Catholics have always been champions of adoption and orphanages, with bishops and monasteries taking in children of misfortune for as long as Christianity existed, the Jews before them. The way things are going with my wife and I, we will probably end up adopting as well, if the powers that be see us fit to. You described earlier the hurdles one must go through to adopt a child, do you agree with what they do? Is it better to be overly cautious with whom the care of an innocent child is entrusted or is the orphanage a worse place than even a bad home? I think it is a good thing they are so cautious. I want to make sure children do end up in loving homes where they won’t be abused, neglected, or exposed to danger. I surely wouldn’t want children to go to a drug user’s home or to a couple where the man was found to be addicted to pornography or the couple partook in sadomasochism. I wouldn’t want the child in a home where the couple never cleaned, and there was filth all around even if the couple truly loved the child. Is this unreasonable? I don’t think you believe love is the only criteria for a couple to have the right to adopt a child. I believe a pedophile or serial bank robber can whole-heartedly love a child but it is a good idea to place a child in a home where this kind of activity is practiced or accepted? Catholics view the practice of homosexuality as a perversion, inherently disordered, a harm to the participant and the greater society, like other sexual deviance. Not that homosexuals are bad as people, but the practice of homosexuality. There are many statistics on the perils of homosexual behavior. Those partaking in homosexual behavior are more likely to have STD’s and other infectious diseases like AIDS, and Hepatitis. They have a much lower mortality rate, in some cases 20+ years less than heterosexuals. Higher incidence of drug and alcohol use. Higher rates of suicide, mental disorders, vastly higher rates of sexual promiscuity. About 50% of the women on death row are lesbians. It’s not out of bias that Christians do not approve of homosexual behavior and placing children into this environment, it’s out of love. We do not want to see homosexuals destroy themselves through this lifestyle and drag children into it. Even the FDA has banned the donation of blood by homosexual men.
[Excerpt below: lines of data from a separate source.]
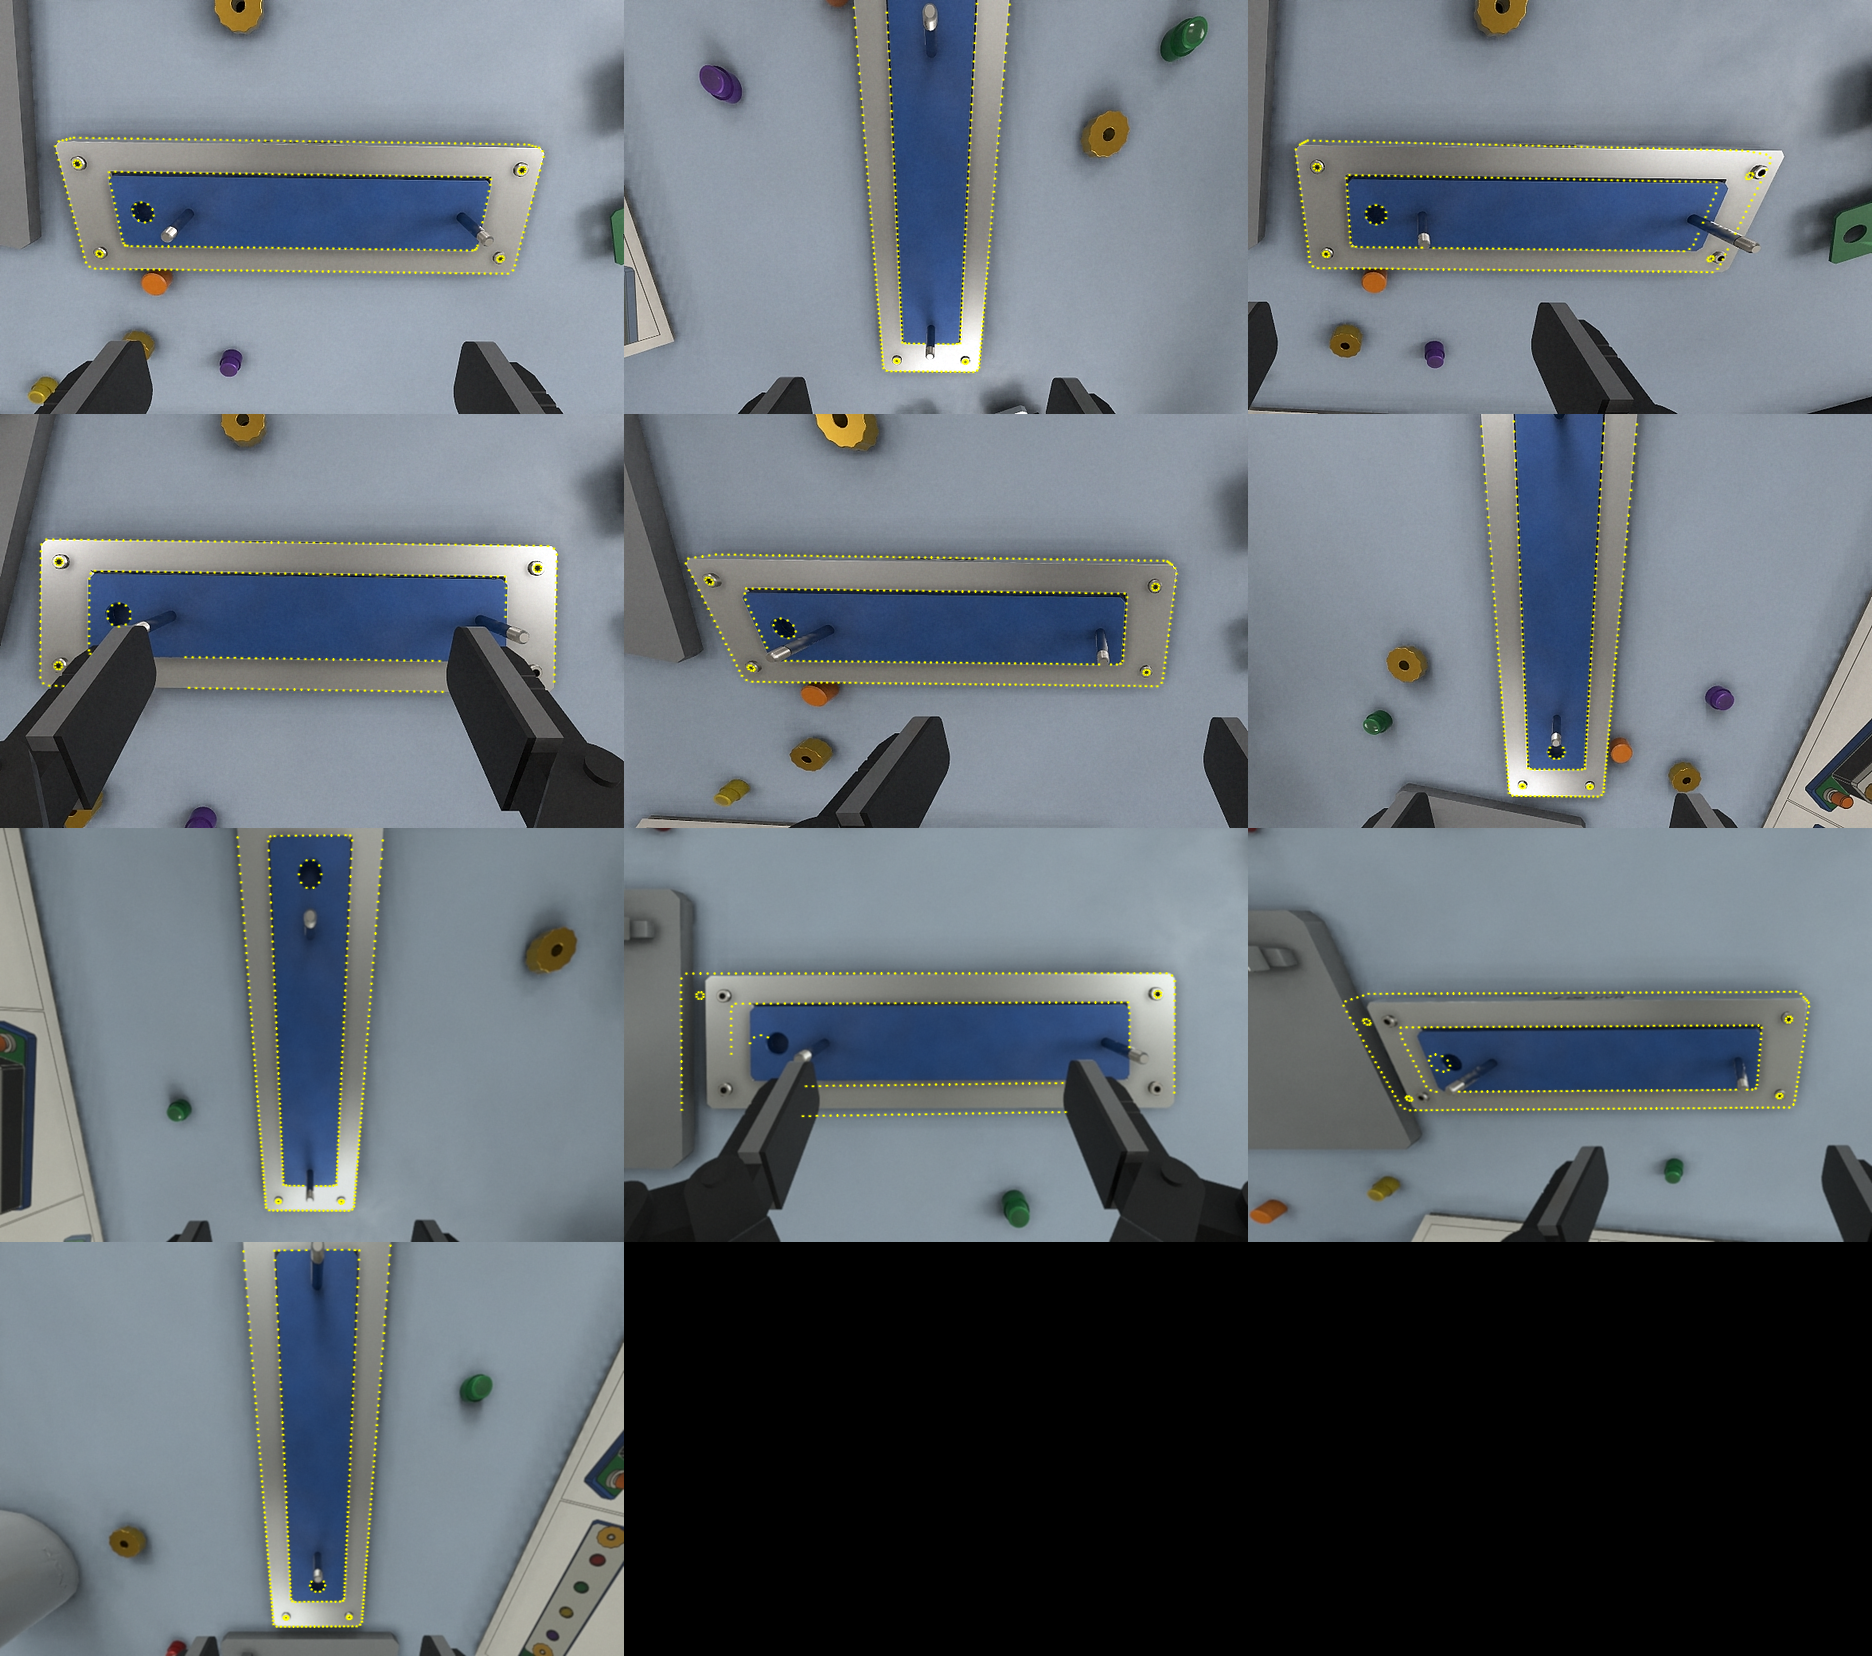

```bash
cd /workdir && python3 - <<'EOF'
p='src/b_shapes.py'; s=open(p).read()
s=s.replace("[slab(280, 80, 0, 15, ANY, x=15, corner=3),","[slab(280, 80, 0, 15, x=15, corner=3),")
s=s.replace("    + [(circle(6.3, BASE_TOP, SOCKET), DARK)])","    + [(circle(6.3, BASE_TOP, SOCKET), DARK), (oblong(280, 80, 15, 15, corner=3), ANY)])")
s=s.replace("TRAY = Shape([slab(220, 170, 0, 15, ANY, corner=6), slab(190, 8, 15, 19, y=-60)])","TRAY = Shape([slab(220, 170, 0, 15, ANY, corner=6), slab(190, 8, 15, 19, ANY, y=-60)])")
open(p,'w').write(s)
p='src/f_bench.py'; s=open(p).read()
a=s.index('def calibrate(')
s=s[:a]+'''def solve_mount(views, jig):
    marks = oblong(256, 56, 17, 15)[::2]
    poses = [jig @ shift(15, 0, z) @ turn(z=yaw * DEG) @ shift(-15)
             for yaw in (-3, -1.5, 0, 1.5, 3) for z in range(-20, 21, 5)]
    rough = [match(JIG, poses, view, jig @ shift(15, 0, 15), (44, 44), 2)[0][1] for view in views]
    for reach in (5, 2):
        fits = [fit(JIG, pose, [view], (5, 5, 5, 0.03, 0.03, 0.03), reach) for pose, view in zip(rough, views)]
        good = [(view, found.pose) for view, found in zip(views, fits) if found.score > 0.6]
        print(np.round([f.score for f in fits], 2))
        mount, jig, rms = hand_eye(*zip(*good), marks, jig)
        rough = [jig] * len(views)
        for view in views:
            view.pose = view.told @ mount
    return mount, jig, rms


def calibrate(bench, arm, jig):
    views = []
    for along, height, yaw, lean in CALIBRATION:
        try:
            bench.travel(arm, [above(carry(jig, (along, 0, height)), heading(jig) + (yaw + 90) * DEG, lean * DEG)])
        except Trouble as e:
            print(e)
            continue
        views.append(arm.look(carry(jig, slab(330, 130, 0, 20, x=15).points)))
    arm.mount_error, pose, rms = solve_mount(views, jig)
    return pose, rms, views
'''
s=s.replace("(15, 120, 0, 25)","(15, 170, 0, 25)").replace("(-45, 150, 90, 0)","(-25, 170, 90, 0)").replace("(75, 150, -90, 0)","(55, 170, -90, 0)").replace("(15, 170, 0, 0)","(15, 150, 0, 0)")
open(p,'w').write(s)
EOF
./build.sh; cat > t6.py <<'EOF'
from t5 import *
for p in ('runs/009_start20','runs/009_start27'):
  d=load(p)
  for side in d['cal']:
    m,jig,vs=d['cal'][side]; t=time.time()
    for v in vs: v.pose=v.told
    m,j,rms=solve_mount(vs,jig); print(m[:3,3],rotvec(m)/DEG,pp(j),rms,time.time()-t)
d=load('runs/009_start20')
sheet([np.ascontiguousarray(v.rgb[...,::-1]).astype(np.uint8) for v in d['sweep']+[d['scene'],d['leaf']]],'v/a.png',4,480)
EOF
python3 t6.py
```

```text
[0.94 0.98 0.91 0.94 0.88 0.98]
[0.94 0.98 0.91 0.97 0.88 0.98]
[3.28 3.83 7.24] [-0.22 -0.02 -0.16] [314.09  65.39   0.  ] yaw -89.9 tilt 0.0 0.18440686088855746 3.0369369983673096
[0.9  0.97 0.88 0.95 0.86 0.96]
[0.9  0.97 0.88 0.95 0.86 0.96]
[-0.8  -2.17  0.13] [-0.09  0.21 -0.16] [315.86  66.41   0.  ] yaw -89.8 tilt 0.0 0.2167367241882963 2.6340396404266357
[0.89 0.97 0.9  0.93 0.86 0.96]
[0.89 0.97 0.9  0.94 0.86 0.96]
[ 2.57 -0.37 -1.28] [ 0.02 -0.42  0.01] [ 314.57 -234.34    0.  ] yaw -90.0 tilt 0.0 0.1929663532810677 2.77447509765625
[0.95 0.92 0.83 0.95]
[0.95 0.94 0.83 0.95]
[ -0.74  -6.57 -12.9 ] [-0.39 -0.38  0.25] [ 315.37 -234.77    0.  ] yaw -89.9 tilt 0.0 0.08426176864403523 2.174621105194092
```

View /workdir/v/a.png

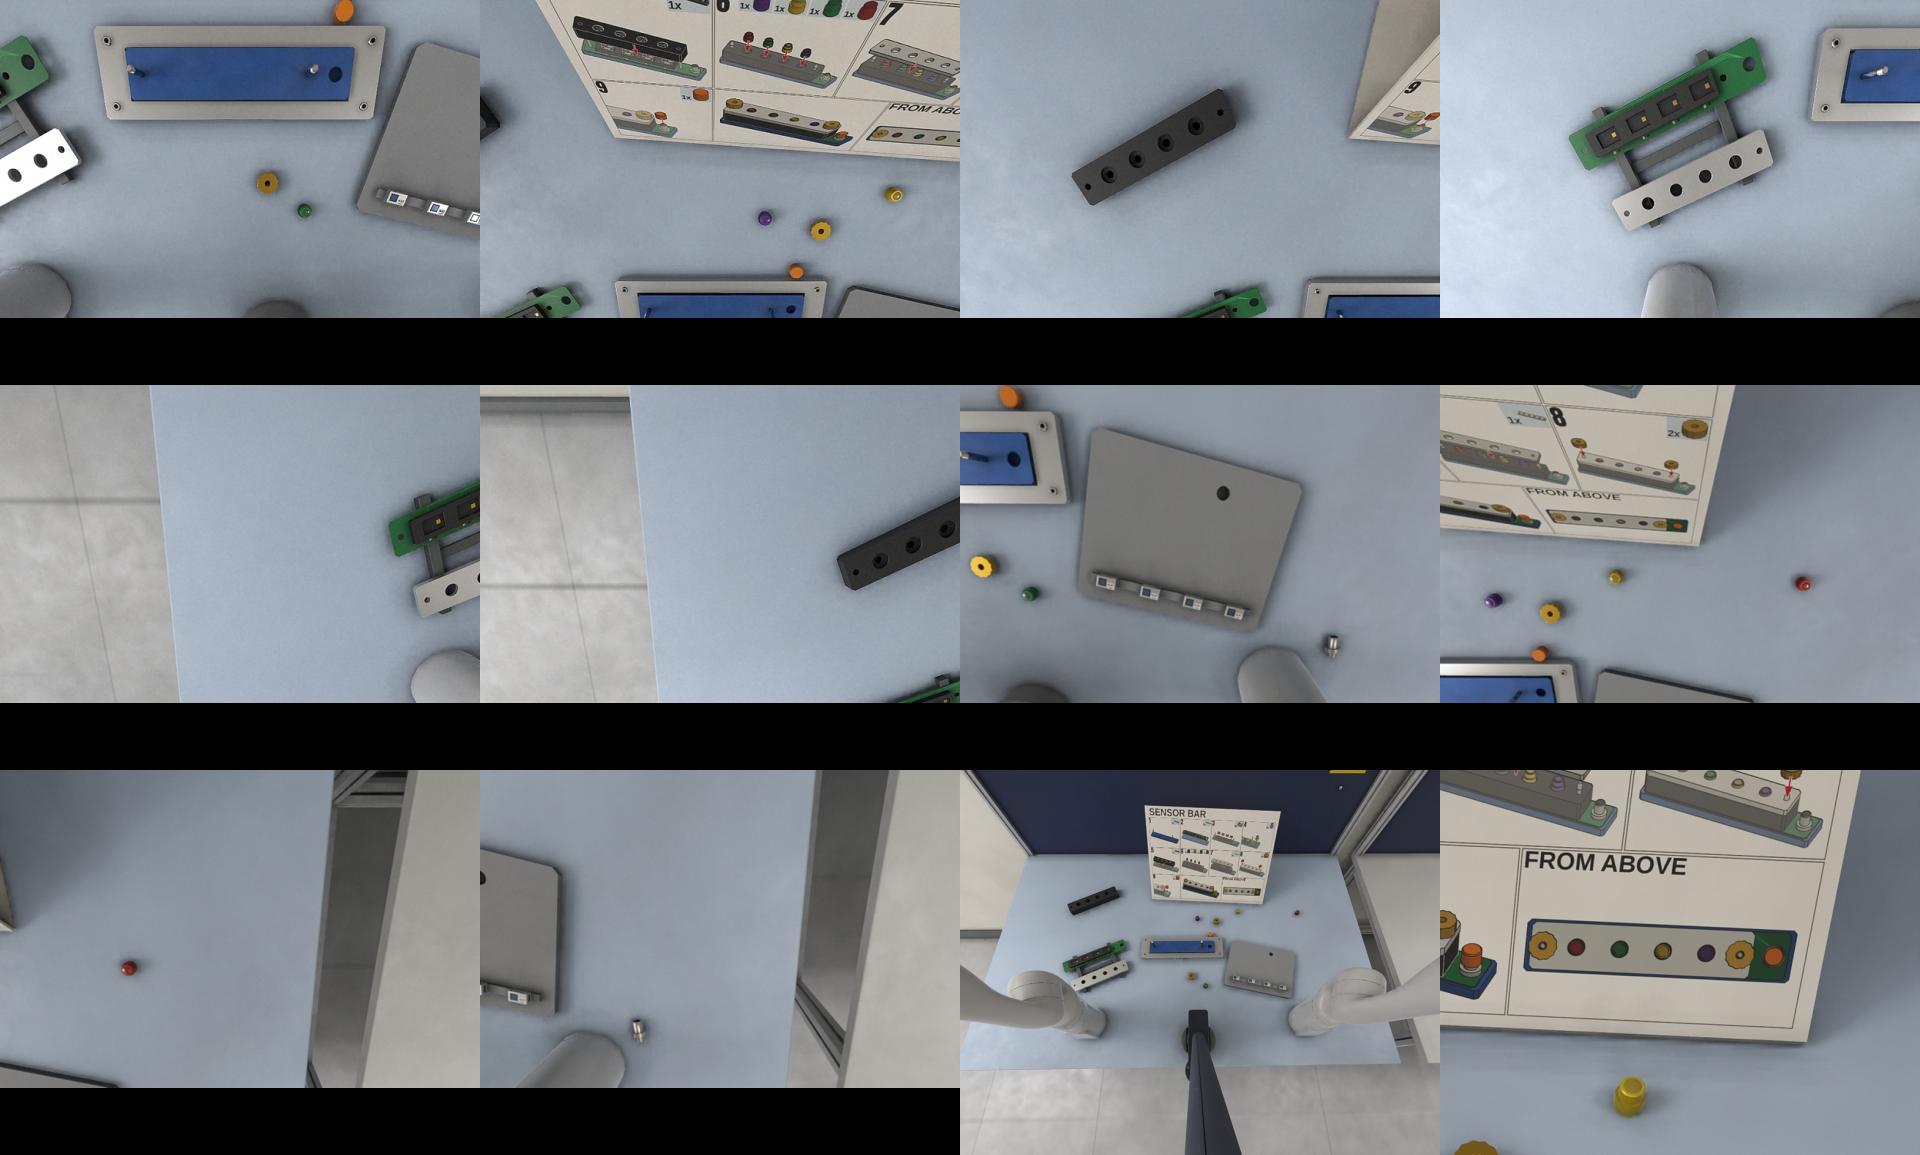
Men who have had sex with other men, at any time since 1977 (the beginning of the AIDS epidemic in the United States) are currently deferred as blood donors. This is because MSM are, as a group, at increased risk for HIV, hepatitis B and certain other infections that can be transmitted by transfusion.

Instead of making a mistake of the emotions and creating a future problem that could be much more costly for innocent children why don’t we try and encourage more heterosexual couples to adopt. Encourage and help through charity, families who don’t have the means to support their children. Developed and fund orphanages to make them a better place to be while the children wait to be placed. Ideals and standards are not arbitrary, constructs of some one individual or group. They are time tested ways of producing the best results, for the common good, not just the individual good. If people today are that arrogant to think all of history was wrong and they know more than the collective wisdom of the past to begin tossing out truths (small ‘t’), we will suffer greatly because of novel bad ideas.

Here are my sources:
americansfortruth.com/news/fda-policy-banning-blood-donations-from-gay-men.html
freerepublic.com/focus/f-news/1501855/posts
wnd.com/news/article.asp?ARTICLE_ID=48542
 
Canada, the Netherlands, Spain, Belgium, France, South Africa, and the US in 5 states, all recognize same-sex mariage.

Many other countries such as Argentina, Brazil, Colombia, Uraguay, Austria, Czech Republic, Germany, Hungary, Switzerland, Denmark, Sewed, Finland, Iceland, Greenland, Norway, Great Brittain, Portugal, Australia, New Zealand, and a few others have some name for a formal recognition of same-sex relationships such as what I am proposing in this thread for the US.
I’m guessing it takes a few generations for moral decay to destroy a country or civilization. It’s not fair to use these examples when it has been only in the very recent past, maybe not even a generation ago, that those countries have recognized same-sex “marriage” as something equal to heterosexual marriage.